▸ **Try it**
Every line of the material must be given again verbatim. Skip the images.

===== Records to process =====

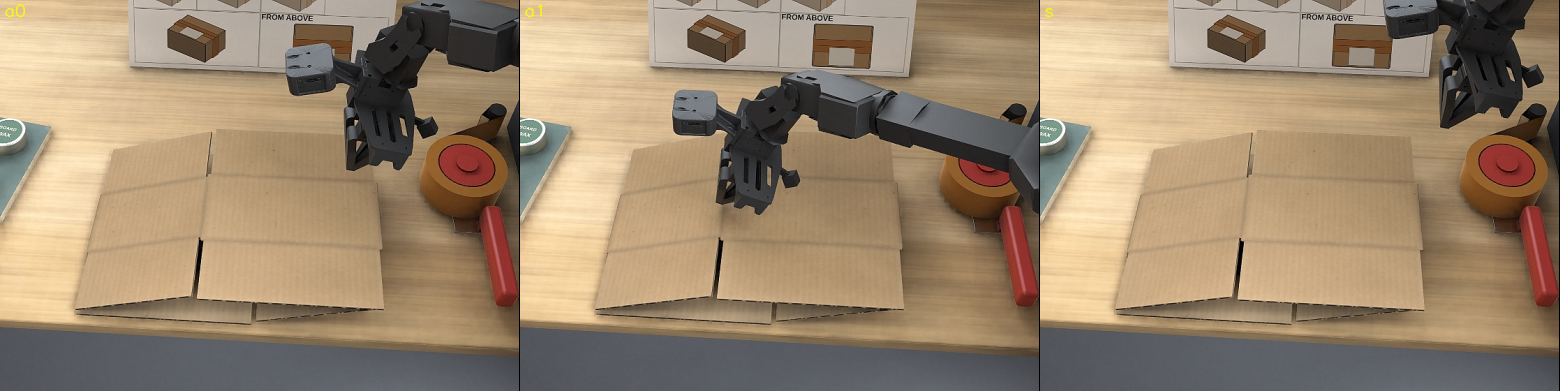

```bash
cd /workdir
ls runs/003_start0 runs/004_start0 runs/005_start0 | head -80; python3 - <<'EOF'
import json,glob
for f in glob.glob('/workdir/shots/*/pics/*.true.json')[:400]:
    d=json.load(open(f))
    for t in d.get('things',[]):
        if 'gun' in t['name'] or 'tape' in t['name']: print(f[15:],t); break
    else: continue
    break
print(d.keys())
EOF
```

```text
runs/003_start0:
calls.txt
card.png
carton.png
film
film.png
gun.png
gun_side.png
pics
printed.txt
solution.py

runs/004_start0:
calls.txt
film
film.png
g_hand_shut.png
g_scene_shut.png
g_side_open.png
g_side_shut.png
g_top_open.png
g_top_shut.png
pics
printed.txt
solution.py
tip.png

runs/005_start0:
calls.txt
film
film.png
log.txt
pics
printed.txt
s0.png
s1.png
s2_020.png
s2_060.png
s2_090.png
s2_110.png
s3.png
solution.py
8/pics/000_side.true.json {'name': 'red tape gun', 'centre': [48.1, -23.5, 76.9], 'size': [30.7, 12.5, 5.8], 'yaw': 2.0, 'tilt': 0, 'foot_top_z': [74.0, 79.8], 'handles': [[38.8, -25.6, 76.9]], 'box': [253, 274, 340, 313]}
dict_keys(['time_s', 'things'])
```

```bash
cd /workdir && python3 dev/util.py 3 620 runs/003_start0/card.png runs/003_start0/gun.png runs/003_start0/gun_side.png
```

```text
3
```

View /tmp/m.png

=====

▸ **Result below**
```bash
cd /workdir
ls runs/003_start0 runs/004_start0 runs/005_start0 | head -80; python3 - <<'EOF'
import json,glob
for f in glob.glob('/workdir/shots/*/pics/*.true.json')[:400]:
    d=json.load(open(f))
    for t in d.get('things',[]):
        if 'gun' in t['name'] or 'tape' in t['name']: print(f[15:],t); break
    else: continue
    break
print(d.keys())
EOF
```

```text
runs/003_start0:
calls.txt
card.png
carton.png
film
film.png
gun.png
gun_side.png
pics
printed.txt
solution.py

runs/004_start0:
calls.txt
film
film.png
g_hand_shut.png
g_scene_shut.png
g_side_open.png
g_side_shut.png
g_top_open.png
g_top_shut.png
pics
printed.txt
solution.py
tip.png

runs/005_start0:
calls.txt
film
film.png
log.txt
pics
printed.txt
s0.png
s1.png
s2_020.png
s2_060.png
s2_090.png
s2_110.png
s3.png
solution.py
8/pics/000_side.true.json {'name': 'red tape gun', 'centre': [48.1, -23.5, 76.9], 'size': [30.7, 12.5, 5.8], 'yaw': 2.0, 'tilt': 0, 'foot_top_z': [74.0, 79.8], 'handles': [[38.8, -25.6, 76.9]], 'box': [253, 274, 340, 313]}
dict_keys(['time_s', 'things'])
```

```bash
cd /workdir && python3 dev/util.py 3 620 runs/003_start0/card.png runs/003_start0/gun.png runs/003_start0/gun_side.png
```

```text
3
```

View /tmp/m.png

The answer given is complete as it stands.